The not-so-dandy lion
At around 10 a.m. one day about three years ago, Nancy-Clair Laird, Ann Dye and their children were in Beall Park when a crew from Bozeman’s parks division began spraying herbicide on the grass.
Laird’s son, Will, who was 2 at the time, loves trucks. So he began to chase the sprayer, Laird said Saturday.
After that first incident, Laird called the city and asked to be notified the next time it planned to spray the park. The city did and Laird went out and watched. The workers “did laps around the slide and around the swings.” No warning signs were posted after the spraying and within an hour kids and dogs were playing on the chemically wet grass.
“That grass was not wet from water, it was wet from herbicides,” Laird said.
That experience was the impetus for Laird and Dye’s annual dandelion-pull party.
“If we can keep the dandelions at bay, maybe they won’t have to spray at all,” Laird said, standing in the park on the first truly hot day of 2008. “(The city) has agreed, since we’re doing our efforts, not to spray Beall Park.”
The arrangement makes Beall Park the only pesticide-free one in the city.
At 10 a.m. about 10 volunteers were pulling weeds from areas deemed most needful of the work. Red plastic tape tied around stakes marked off the targeted areas. Typically the party attracts more than 20 people.
“I think we’re competing with the weather and several events,” Laird said. “Main users of the park are kids under 10 and dogs, so we’re focusing on the turf where they play t-ball and softball.”
Carlos Holznagel has two young children and put in about 10 minutes of weed-pulling before he had to leave.
“I got at least 12,” he said smiling. “There are a lot of dandelions there, but with enough people, they can get them up.”
Britta Benson toiled with a weed-puller. She works with the Montana Conservation Corps, but was there as a private volunteer, she said. She has no children or dogs, but she wanted to support the effort.
“Having pesticides around dogs and kids is not a great thing,” she said. “I think it’s great that the city allows them to do this.”
A flier posted on the registration table spelled out the danger: 2,4-D, the herbicide used by the city, “and other pesticides have been linked to cancer, birth defects and liver dysfunction.”
In 2005, the Chronicle reported that the chemical was also linked to cancer in dogs.
Gene Augustine, of Eagle River, Alaska, swept the steps and ramp of the historic Beall Park building as volunteers worked nearby. He said he was a U.S. Air Force wildlife biologist who was preparing for his son, Jobe Bernier’s, wedding taking place later that day.
“Invasive species are a concern and dandelions are among them,” he said. “It’s a beautiful park and wonderfully maintained. To take care of the park and have the community come out and do this is wonderful. We all know how hard it is to fight dandelions.”

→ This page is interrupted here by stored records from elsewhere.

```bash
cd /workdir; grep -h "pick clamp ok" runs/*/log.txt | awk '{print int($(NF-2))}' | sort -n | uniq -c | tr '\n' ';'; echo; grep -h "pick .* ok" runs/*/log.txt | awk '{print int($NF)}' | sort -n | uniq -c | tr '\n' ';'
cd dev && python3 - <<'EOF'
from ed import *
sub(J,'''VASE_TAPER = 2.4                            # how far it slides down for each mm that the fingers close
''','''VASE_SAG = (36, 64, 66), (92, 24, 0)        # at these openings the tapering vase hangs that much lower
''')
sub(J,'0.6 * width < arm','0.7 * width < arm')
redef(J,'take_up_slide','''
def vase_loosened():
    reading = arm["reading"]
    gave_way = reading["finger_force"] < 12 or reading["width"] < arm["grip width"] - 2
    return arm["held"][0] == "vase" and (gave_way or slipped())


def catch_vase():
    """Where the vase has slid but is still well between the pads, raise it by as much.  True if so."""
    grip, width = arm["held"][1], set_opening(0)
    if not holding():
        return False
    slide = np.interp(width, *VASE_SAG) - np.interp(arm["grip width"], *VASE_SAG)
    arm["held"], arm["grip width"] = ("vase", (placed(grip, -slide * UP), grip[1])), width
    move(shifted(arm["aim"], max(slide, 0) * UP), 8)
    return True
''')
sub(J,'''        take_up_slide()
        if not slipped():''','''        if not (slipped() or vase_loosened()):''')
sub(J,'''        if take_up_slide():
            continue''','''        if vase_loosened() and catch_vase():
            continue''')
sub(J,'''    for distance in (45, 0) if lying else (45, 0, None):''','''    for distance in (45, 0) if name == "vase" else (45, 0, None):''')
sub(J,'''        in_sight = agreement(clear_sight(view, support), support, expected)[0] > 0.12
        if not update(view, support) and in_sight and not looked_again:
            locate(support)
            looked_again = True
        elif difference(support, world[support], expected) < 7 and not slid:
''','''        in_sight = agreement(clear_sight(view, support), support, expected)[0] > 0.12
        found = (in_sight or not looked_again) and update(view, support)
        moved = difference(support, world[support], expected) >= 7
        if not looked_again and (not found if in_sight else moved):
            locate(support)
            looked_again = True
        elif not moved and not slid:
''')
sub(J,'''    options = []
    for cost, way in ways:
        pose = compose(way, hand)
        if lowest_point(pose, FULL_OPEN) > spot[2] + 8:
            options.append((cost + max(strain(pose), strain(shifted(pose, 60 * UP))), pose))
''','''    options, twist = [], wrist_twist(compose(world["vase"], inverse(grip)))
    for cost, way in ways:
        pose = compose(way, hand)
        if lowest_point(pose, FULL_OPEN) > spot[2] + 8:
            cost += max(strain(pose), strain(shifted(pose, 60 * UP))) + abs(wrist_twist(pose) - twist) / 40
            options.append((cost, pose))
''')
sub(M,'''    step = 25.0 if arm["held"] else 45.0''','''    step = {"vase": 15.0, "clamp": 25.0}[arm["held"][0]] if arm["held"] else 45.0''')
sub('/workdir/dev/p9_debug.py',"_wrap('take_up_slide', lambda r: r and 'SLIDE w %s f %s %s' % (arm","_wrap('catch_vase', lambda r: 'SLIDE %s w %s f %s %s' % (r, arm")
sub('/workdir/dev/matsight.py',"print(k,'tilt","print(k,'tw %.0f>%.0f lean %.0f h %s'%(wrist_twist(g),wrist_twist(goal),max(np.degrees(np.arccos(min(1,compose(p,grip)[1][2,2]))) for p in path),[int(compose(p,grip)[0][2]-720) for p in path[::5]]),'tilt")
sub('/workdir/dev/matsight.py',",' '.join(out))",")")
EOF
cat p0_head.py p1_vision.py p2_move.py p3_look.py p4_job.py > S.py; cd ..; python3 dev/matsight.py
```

In addition to the annual pull party, several youth groups have helped to eradicate the yellow-flowered weeds. The Montana Conservation Corps, Boys and Girls Club and the Adolescent Resource Center have all contributed time and effort.
“The key thing is getting more youth groups involved,” Laird said.
Laird and Dye have also convinced the city to post spraying schedules for the city’s parks online and erect warning signs where spraying has just occurred. That way people can knowingly choose not to use a certain park on those days, Laird said.
Their next step will be to ask the Bozeman City Commission for more parks funding, which could allow workers to spend time aerating the grass, another means to weed prevention, she said.
“(The parks division) doesn’t like chemicals either,” she said, but it is the most cost-effective way to fight weeds. The city parks superintendent “feels strapped for time, money and labor.”